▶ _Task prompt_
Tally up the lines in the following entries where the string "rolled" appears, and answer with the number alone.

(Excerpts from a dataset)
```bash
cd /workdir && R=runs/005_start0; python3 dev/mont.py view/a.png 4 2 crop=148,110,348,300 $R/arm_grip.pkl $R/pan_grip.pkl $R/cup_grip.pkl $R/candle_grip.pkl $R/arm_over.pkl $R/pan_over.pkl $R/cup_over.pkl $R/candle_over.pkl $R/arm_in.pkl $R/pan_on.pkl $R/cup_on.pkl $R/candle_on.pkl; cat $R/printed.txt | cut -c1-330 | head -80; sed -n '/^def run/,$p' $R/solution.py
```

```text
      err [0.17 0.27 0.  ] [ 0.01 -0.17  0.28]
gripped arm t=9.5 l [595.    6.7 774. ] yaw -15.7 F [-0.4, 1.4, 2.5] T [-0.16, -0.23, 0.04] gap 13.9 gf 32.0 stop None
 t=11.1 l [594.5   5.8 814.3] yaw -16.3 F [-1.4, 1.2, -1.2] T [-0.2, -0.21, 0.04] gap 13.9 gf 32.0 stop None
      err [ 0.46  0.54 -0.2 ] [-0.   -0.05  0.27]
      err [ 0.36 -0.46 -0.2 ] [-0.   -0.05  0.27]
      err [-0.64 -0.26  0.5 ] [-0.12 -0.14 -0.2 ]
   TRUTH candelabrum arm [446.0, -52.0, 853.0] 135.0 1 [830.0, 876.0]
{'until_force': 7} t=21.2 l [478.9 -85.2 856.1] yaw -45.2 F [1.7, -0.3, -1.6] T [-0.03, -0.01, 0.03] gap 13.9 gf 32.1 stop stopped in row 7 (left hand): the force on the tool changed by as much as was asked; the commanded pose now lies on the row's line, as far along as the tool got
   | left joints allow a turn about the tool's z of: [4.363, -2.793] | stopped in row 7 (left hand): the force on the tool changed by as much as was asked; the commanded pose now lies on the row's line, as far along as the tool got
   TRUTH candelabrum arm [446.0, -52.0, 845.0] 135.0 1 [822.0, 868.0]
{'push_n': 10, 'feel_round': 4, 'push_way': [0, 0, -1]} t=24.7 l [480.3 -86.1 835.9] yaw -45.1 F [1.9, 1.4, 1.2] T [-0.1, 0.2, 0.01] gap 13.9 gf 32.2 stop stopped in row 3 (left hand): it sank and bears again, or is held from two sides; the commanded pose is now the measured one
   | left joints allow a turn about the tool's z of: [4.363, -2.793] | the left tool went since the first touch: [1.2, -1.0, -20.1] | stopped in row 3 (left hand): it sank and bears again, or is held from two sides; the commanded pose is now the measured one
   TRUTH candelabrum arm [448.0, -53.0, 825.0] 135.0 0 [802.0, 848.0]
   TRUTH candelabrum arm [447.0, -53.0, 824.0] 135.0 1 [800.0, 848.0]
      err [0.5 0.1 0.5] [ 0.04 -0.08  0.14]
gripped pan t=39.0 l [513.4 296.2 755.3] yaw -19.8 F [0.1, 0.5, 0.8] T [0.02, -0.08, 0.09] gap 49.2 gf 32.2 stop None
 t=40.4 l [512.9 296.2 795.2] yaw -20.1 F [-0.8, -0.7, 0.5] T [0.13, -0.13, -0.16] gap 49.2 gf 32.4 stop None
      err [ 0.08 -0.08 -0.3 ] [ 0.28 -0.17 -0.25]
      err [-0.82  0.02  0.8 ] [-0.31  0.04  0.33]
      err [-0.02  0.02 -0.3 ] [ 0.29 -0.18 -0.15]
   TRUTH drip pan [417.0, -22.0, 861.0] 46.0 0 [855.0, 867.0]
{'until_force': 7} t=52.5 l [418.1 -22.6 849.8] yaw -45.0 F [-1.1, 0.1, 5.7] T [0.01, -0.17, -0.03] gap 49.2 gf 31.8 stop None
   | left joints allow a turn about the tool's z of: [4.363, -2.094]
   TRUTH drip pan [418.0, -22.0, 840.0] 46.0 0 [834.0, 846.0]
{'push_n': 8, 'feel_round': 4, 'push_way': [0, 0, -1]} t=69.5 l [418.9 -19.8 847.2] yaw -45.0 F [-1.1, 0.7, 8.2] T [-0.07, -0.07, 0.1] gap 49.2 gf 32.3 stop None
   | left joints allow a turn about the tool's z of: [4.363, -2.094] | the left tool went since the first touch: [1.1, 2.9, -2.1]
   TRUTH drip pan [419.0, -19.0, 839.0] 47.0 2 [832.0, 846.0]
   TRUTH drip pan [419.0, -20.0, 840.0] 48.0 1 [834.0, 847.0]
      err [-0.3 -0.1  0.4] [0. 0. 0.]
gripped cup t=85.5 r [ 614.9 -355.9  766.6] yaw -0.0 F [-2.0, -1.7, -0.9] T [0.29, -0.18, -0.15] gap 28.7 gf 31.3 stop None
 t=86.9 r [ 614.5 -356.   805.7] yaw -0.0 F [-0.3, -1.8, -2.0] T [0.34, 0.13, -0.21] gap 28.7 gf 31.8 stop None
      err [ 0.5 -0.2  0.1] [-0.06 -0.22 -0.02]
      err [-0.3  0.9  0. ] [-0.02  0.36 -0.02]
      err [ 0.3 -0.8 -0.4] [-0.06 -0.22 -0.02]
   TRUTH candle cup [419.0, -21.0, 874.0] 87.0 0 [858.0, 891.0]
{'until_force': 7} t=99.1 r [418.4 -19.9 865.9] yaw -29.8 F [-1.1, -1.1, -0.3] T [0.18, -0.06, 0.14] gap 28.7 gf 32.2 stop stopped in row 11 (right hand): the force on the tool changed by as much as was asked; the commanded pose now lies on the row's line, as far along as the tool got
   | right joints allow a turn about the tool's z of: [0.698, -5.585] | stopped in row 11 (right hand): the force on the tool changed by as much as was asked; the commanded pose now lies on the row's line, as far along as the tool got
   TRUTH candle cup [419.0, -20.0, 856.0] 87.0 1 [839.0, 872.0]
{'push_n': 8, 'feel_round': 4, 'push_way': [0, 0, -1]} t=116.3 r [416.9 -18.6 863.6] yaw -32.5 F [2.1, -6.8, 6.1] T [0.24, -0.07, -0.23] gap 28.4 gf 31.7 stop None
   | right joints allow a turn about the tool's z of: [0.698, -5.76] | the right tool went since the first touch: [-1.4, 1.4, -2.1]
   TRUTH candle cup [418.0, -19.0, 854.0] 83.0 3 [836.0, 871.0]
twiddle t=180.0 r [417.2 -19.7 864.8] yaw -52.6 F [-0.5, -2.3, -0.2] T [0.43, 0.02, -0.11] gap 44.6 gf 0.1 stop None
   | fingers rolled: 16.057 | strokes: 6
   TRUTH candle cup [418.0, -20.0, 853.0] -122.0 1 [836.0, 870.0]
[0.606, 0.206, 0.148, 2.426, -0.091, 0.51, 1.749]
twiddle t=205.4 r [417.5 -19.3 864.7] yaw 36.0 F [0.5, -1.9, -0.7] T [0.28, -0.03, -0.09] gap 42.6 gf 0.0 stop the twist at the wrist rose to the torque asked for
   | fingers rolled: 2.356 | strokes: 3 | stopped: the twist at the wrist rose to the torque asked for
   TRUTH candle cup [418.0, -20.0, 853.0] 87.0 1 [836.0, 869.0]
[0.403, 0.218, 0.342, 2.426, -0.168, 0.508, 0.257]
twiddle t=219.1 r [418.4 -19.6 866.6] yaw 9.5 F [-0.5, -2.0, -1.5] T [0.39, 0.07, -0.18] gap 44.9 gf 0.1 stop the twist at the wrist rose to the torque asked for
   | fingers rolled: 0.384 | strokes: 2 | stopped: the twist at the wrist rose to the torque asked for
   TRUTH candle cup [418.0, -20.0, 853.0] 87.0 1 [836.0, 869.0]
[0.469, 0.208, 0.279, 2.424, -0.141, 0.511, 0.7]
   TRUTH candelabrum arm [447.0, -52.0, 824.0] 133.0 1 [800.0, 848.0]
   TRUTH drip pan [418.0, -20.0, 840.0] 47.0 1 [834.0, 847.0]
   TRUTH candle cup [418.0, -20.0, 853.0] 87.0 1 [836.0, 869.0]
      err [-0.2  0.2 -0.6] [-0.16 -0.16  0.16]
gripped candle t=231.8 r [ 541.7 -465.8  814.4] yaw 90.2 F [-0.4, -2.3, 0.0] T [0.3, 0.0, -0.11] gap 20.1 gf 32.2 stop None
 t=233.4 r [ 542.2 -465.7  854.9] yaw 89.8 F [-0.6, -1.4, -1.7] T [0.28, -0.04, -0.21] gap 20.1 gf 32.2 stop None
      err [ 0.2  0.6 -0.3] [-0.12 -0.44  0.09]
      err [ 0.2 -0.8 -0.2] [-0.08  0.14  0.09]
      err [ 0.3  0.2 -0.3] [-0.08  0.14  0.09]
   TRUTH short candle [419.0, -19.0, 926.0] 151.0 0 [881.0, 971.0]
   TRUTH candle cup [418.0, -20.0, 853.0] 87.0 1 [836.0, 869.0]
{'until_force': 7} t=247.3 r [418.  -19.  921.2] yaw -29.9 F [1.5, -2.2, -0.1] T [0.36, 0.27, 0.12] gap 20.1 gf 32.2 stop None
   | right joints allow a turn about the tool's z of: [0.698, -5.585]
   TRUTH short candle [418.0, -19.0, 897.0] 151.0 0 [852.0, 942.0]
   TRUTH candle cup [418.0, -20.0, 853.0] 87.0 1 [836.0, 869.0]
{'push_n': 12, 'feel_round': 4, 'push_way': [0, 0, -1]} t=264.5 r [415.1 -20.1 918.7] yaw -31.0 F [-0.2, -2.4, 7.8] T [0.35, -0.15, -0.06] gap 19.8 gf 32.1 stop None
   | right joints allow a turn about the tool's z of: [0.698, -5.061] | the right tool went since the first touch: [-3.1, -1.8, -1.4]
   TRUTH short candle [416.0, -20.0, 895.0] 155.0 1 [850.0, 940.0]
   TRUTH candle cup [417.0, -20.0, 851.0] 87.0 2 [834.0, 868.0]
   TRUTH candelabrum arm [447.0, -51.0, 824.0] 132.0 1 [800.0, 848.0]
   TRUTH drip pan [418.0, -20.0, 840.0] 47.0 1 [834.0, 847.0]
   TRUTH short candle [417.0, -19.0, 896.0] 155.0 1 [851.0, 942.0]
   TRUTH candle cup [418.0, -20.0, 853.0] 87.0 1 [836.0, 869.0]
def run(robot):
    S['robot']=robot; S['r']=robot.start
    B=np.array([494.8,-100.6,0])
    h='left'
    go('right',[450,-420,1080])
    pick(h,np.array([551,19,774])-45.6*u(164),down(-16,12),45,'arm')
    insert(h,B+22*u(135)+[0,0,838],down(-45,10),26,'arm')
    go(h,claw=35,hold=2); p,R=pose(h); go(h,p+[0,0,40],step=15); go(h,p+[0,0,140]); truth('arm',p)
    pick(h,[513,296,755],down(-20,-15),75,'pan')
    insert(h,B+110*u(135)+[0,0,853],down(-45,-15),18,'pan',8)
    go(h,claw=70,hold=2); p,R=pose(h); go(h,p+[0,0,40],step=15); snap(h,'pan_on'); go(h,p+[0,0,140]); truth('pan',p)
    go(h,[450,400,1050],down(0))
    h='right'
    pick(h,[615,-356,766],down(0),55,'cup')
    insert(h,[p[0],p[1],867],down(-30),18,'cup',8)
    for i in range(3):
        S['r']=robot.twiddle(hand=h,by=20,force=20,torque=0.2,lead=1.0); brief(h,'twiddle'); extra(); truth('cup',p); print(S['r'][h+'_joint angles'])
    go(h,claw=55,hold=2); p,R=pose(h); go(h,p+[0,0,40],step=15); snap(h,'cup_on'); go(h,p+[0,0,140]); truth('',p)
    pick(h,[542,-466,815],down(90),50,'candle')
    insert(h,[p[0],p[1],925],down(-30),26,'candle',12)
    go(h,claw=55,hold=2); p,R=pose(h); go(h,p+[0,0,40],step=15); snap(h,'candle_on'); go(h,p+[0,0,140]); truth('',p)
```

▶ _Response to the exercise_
3